I miss blogging because it allowed me to delve more deeply into what was (or is) on my mind. Some postings were merely diary-like updates, which definitely have a place on a personal blog, but others gave me an opportunity to reflect on sundry topics without placing myself in the centre. For instance, I still remember my posts after Hurricane Juan in 2003, a storm which, while no Katrina, left a lasting impression on those of us who lived through it. Or how this blog helped me through grieving the loss of my father — already six years ago this past Friday. While an intensely personal event, my father’s death is something that I diarized in a manner that was more than a mere recounting of my feelings of grief.
I miss blogging because, first, I like to write and, second, I like to be read. Yes, I admit it: I like to be read. Is there anything wrong with that? Does that make me narcissistic?
No, I don’t think so. At least not totally. Not in the pejorative sense of the word.
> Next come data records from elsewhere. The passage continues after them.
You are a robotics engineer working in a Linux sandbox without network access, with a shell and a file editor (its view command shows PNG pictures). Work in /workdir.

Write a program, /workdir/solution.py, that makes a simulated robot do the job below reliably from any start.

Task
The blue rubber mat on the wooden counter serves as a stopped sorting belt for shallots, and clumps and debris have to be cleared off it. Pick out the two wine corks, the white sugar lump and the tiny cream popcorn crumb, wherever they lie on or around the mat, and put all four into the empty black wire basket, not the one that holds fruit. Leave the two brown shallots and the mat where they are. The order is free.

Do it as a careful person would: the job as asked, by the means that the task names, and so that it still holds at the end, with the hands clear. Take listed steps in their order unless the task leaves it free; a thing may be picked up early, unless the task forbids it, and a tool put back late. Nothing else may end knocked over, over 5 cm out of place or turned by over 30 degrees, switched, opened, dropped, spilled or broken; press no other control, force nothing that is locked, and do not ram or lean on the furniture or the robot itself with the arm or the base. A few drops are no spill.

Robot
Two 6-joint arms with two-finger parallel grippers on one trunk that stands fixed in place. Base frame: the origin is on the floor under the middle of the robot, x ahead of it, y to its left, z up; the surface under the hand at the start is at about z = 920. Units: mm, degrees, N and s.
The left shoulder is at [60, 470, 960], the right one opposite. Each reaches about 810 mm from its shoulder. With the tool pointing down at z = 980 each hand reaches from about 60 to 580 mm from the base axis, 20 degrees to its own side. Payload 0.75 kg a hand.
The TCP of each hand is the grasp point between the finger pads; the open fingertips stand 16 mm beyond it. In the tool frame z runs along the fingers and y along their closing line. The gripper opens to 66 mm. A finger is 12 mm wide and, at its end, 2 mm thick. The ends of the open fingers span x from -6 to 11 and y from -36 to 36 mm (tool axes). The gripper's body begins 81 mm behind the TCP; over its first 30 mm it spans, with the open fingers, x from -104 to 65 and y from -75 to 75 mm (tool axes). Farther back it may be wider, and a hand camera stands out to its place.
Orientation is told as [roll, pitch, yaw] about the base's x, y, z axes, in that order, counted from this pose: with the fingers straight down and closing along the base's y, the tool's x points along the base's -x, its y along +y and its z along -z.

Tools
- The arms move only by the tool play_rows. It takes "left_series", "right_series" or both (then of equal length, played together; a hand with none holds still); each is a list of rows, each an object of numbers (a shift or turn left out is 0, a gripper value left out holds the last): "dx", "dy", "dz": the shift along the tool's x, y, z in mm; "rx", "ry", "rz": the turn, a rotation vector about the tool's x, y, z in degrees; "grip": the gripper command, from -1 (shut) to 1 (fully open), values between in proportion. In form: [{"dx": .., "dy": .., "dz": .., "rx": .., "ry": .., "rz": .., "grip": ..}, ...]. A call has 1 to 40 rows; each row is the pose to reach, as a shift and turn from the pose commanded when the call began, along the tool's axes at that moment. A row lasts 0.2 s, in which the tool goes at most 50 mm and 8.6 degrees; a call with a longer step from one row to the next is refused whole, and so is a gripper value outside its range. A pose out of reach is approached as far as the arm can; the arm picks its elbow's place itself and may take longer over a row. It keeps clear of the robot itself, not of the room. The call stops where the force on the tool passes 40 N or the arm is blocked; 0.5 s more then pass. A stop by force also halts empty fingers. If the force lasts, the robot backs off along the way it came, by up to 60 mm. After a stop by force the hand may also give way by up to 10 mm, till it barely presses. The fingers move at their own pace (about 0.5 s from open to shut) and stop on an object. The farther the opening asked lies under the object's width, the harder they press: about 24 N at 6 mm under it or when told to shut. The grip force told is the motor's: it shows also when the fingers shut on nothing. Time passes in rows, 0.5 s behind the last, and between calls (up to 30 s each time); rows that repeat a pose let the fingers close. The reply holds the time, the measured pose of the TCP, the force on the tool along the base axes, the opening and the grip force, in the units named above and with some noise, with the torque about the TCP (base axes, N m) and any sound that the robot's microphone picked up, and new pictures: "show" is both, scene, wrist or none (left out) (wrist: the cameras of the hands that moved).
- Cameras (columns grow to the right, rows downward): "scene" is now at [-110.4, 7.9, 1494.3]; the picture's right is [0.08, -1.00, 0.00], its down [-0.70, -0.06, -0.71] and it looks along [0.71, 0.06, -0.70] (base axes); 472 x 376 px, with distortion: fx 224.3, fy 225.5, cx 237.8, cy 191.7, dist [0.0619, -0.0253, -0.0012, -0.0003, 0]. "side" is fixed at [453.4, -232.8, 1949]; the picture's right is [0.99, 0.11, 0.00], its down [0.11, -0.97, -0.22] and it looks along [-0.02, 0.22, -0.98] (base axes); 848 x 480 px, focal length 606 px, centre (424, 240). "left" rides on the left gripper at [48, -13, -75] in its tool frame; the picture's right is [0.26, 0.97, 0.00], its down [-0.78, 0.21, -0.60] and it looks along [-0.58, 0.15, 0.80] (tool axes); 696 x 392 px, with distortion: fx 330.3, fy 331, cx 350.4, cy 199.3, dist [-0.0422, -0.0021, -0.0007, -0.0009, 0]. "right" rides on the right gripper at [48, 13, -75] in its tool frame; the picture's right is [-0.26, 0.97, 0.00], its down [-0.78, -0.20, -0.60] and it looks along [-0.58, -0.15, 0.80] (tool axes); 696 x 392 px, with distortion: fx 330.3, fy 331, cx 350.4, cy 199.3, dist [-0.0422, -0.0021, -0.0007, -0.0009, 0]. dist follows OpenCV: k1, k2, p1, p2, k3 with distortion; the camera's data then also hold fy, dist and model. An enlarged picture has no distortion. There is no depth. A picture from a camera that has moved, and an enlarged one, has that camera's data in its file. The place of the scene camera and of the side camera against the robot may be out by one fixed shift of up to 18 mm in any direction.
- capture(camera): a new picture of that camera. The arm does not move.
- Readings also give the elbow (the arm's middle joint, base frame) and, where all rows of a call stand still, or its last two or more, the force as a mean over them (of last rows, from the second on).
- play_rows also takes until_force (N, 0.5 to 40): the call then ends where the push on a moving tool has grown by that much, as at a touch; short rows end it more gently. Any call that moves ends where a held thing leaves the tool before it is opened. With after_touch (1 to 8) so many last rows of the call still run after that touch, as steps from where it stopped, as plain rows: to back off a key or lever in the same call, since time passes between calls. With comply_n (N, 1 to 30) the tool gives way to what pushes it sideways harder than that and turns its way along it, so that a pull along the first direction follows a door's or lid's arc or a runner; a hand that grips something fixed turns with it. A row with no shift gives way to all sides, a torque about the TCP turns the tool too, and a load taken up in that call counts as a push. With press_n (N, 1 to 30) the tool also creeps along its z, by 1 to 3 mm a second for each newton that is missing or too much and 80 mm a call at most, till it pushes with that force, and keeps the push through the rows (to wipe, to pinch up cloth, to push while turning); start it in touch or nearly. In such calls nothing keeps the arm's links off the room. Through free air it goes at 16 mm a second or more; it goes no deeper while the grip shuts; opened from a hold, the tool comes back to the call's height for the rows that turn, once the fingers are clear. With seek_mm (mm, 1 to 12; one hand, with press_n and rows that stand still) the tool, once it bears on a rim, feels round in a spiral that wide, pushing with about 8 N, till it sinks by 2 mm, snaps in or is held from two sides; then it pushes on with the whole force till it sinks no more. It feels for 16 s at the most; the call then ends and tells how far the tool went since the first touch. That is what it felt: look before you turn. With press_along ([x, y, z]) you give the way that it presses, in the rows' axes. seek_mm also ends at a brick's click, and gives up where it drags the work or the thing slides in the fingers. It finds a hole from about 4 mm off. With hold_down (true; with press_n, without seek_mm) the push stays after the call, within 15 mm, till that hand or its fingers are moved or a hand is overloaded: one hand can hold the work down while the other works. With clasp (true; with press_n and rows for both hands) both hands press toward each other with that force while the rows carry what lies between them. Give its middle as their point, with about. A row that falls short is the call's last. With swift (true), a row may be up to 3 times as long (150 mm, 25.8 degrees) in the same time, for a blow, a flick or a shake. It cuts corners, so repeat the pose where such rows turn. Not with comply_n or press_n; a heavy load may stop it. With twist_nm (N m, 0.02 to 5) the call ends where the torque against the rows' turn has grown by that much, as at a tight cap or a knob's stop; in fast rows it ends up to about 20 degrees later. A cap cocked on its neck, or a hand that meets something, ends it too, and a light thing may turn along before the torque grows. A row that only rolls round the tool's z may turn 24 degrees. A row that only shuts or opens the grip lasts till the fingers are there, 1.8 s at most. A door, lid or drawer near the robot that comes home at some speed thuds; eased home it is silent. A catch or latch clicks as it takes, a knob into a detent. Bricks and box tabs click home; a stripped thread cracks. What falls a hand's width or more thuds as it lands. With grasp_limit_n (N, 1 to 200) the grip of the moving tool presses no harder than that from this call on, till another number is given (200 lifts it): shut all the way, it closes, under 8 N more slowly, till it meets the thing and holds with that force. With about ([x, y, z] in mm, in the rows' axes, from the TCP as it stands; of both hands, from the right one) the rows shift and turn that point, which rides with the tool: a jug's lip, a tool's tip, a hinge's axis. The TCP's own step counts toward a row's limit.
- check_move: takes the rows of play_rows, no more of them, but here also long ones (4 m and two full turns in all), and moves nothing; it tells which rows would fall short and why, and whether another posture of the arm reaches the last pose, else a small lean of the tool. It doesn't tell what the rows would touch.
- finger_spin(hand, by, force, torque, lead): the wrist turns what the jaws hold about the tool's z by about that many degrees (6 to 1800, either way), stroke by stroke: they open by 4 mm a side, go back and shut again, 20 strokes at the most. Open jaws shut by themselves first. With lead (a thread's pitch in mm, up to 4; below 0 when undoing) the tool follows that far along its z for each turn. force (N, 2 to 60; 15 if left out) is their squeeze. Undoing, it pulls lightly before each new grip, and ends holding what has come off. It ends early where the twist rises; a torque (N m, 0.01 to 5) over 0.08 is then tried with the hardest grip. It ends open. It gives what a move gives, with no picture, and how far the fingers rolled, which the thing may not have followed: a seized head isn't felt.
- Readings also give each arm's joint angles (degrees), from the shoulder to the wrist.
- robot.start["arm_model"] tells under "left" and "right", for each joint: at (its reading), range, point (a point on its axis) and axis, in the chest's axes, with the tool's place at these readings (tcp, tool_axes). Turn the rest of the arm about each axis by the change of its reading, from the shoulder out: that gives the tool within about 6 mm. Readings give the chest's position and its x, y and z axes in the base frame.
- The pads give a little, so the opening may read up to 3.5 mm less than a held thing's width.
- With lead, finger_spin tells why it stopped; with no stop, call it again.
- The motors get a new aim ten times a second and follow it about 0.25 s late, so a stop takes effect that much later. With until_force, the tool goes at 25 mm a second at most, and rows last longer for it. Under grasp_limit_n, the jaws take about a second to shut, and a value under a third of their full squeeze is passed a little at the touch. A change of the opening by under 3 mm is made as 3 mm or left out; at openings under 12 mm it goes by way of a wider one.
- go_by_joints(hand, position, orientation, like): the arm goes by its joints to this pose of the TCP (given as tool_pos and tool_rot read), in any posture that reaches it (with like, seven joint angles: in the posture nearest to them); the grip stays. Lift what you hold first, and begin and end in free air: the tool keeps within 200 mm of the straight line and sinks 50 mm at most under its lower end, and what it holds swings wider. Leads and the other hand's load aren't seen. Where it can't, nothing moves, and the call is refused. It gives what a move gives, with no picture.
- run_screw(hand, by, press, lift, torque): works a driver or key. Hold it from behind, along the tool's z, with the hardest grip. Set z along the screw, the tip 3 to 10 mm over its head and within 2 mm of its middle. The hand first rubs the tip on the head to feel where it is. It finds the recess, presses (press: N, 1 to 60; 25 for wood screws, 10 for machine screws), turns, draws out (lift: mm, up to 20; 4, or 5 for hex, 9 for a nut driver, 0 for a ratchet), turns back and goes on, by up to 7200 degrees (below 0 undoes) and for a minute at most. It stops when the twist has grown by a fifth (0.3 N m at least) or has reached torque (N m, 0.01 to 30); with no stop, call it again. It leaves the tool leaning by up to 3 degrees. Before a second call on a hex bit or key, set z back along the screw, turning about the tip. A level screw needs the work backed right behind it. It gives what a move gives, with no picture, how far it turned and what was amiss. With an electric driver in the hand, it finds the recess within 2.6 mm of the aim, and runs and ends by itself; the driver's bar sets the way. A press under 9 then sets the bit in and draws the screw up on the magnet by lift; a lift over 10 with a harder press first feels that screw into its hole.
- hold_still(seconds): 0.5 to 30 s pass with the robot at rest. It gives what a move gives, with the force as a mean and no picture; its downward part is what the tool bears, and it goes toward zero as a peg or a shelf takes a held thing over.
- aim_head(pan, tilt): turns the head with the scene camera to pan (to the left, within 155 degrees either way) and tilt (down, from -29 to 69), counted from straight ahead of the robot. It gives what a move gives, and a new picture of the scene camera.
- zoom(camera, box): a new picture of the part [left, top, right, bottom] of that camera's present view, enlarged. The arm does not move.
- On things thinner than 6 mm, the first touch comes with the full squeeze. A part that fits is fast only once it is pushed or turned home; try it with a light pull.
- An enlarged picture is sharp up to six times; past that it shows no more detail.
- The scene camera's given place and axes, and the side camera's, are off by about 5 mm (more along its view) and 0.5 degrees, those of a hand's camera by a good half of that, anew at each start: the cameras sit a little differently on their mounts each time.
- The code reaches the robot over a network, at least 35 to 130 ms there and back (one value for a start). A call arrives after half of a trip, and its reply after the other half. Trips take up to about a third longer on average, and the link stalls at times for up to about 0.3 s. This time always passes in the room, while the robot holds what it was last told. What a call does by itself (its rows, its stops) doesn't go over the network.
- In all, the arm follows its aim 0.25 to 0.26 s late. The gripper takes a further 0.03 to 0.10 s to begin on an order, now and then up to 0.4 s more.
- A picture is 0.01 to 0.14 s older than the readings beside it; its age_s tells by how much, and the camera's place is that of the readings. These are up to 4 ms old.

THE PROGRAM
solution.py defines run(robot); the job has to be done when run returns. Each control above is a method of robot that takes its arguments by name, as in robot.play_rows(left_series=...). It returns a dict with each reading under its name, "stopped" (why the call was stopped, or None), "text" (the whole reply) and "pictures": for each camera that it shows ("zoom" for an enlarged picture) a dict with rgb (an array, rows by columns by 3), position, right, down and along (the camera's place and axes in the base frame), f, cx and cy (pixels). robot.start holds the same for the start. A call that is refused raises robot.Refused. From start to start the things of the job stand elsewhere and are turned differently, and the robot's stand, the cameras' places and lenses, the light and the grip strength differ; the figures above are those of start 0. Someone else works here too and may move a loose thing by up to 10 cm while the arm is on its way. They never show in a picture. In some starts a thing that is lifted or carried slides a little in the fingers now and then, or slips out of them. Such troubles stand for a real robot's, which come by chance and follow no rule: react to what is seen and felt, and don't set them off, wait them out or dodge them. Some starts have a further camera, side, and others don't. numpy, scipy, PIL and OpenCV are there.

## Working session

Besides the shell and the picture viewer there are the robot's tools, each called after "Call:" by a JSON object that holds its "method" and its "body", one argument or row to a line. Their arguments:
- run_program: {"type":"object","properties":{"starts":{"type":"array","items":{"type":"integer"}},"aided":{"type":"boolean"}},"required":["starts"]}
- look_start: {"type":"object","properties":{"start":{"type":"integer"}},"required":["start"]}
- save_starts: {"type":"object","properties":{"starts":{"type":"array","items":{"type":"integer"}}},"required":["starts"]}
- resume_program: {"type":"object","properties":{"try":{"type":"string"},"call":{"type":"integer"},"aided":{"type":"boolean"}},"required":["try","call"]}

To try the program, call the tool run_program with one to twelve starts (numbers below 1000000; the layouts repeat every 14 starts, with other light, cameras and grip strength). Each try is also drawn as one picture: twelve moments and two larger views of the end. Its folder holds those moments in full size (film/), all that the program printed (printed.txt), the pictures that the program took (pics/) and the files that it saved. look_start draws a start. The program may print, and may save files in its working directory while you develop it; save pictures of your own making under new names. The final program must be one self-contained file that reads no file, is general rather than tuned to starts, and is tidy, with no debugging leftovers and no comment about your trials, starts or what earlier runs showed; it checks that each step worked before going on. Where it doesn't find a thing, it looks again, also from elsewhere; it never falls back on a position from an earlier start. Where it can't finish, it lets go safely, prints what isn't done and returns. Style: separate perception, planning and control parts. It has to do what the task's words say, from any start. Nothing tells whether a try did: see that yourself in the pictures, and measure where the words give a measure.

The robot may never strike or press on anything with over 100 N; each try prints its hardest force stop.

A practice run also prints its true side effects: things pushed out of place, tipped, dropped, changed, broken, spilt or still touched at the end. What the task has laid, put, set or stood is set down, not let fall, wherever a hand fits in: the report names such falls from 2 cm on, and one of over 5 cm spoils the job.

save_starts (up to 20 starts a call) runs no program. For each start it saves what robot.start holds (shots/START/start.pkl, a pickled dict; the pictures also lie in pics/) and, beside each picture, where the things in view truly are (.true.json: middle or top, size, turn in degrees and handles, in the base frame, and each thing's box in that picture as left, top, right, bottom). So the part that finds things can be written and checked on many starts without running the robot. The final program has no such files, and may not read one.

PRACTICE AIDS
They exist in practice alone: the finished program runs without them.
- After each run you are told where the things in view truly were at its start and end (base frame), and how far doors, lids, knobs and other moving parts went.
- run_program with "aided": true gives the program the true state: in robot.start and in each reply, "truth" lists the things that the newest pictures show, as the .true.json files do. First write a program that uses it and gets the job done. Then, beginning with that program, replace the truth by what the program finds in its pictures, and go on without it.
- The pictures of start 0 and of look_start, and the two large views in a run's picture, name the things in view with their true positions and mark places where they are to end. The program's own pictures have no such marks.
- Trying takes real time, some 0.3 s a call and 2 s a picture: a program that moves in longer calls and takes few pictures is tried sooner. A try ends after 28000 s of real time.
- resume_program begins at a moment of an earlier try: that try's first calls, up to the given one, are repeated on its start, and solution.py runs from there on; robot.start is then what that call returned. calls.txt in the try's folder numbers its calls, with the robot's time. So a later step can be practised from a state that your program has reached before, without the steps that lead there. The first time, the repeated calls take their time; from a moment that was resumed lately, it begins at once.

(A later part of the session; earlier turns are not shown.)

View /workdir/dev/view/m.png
I also miss real blogging as it used to be at the beginning of the Aughts (i.e., the ’00s or 2000s), before it became mainstream. Back then, the blogosphere — a term coined supposedly as a joke in 1999 by the late Brad Graham of BradLands fame, which eerily is still online, untouched, seemingly with no one having found a way of updating it to warn of his death — was a social network in its own right. Some members of this network were simply “lurkers” — again, not in the pejorative sense of the word — who had their “blogroll,” while others were producers. This social network led to real connections and, yes, sometimes real discorde. Many eventually met in person at improvised “blog conventions,” while in one case that’s very close to my heart, one blogger’s online reflections led one “lurker” to e-mail the blogger her reflections on that post, which led to a string of back and forth e-mails which, over time, finally led to the blogger moving to Canada and marrying the lurker! (Okay, I’m skipping a few steps, but you get my point.)
By the same token, the flip side of blogging has always been risk — not just of exposing your thoughts to whomever would stumble upon them, but also of writing something that can lead to real trouble.
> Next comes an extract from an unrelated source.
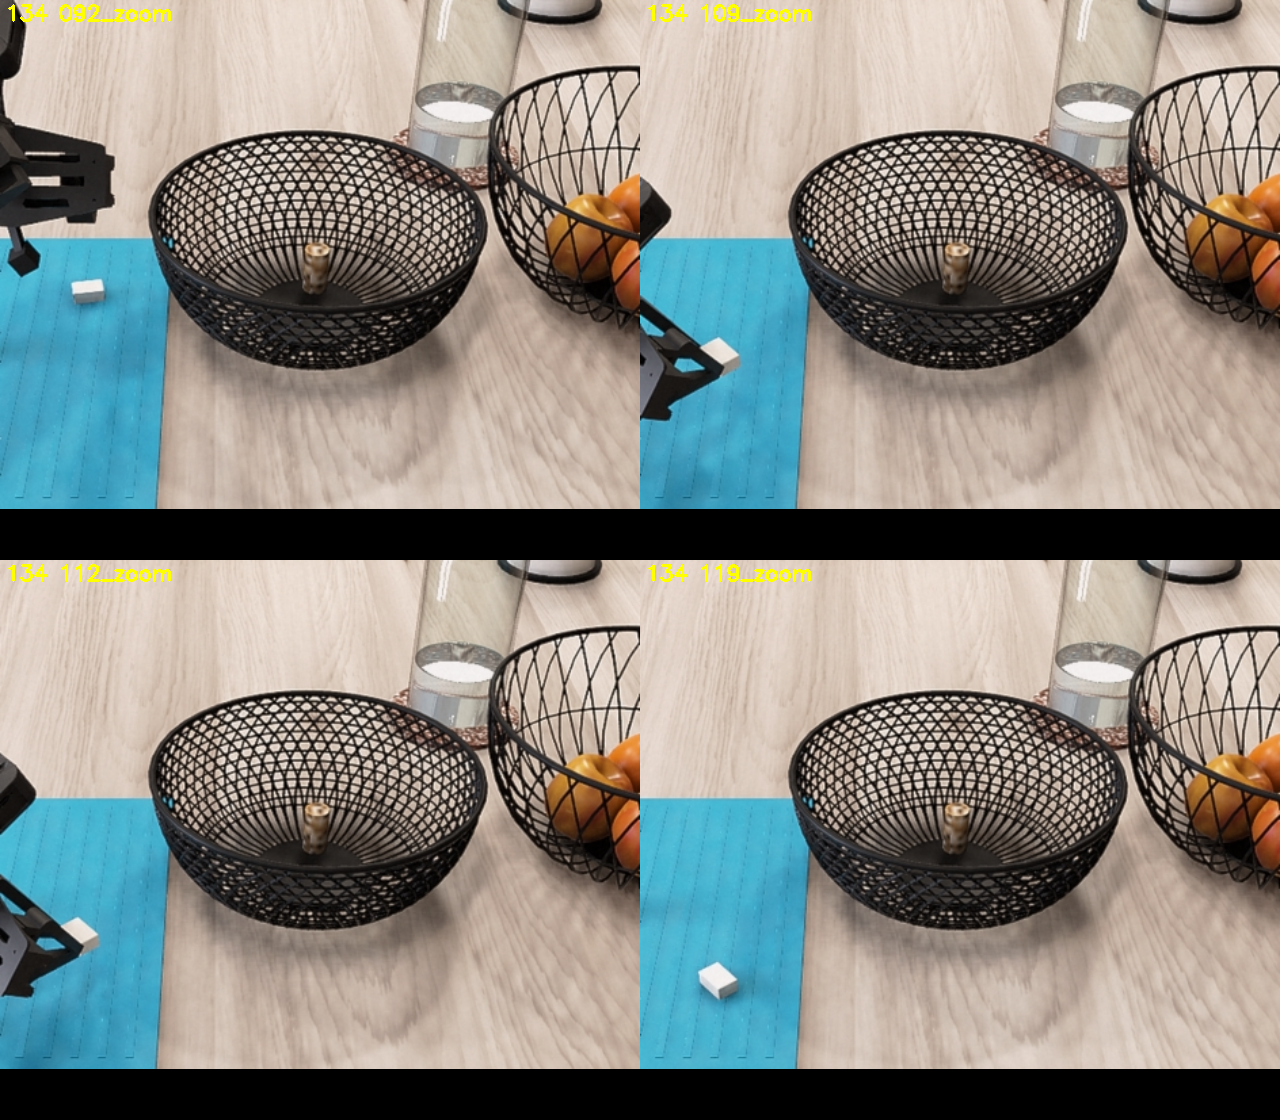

Take, for instance, when I was working freelance. I had to hold back whenever the thought that preoccupied my mind involved one of my clients. Now, employed and no longer a freelancer, I really have to watch out. After all, people have lost their job over what they wrote in their blog! I have made some references to my work, but I’ve steered clear from bitching about it. And believe me, these days, I’d really want to bitch about it!
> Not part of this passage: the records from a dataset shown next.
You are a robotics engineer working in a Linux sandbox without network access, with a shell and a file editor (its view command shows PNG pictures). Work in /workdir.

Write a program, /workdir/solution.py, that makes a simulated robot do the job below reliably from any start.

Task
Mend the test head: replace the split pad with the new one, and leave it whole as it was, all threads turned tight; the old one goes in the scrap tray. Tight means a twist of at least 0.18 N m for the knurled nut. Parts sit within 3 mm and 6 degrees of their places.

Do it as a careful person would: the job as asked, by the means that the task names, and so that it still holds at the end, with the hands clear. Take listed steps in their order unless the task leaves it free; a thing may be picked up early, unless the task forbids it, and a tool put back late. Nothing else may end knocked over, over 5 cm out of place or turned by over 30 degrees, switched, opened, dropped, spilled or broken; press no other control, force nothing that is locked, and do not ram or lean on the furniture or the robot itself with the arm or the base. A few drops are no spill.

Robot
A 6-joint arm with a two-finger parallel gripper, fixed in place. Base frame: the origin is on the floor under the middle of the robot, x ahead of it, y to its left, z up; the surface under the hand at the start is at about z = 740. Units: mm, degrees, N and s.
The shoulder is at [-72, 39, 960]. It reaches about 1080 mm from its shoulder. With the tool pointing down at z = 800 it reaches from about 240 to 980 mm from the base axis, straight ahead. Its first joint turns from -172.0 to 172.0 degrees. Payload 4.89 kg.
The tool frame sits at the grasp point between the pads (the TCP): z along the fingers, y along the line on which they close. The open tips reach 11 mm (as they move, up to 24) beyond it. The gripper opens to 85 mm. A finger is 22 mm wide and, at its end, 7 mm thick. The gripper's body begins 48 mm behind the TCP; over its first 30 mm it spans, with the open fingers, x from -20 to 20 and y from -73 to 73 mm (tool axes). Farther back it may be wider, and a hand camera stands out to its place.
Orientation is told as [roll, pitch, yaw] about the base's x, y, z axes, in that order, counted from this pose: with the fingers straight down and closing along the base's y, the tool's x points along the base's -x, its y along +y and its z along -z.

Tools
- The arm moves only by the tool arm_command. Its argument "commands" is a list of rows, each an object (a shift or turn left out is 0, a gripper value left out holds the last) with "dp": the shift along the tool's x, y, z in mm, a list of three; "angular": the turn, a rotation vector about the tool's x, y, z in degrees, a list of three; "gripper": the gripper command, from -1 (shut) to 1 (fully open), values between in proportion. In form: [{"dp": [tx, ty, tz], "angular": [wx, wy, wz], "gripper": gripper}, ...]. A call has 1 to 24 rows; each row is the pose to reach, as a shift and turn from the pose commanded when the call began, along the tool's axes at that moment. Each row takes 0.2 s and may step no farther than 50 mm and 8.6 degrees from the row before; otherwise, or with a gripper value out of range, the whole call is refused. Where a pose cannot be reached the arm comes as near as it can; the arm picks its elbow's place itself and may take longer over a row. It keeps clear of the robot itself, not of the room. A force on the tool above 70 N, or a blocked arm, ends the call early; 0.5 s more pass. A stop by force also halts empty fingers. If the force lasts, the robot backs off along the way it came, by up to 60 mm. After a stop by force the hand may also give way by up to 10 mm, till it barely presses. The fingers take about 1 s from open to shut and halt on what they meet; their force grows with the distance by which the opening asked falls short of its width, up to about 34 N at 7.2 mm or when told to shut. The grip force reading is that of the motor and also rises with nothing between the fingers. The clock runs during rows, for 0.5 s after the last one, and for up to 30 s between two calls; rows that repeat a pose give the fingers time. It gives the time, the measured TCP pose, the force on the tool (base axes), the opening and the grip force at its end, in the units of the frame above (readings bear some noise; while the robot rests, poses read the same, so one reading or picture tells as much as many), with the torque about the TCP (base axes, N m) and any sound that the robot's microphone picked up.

Meanwhile, most people who know me in person also know all about that “other story” I haven’t blogged about, at least not directly …until now: the fact that my spouse and I have split. I’m reticient to get into it for a whole bunch of reasons: not wanting to turn this blog into a de facto kangaroo court against someone whom I did marry, after all; feeling it would not make for compelling reading; not wishing to publish something that could lead to the same kind of trouble as can bitching about an employer, and believing that it’s not such a good idea to turn this blog into an alternate therapist.
So, confronted by these fears and countless hours of (self-imposed) overtime at work, what I have done?
Nothing. I abandoned this blog I loved so much.
I’m thinking of changing that, though. I miss it too much. I’ll have to think a little about how to come back, but I will. Promise!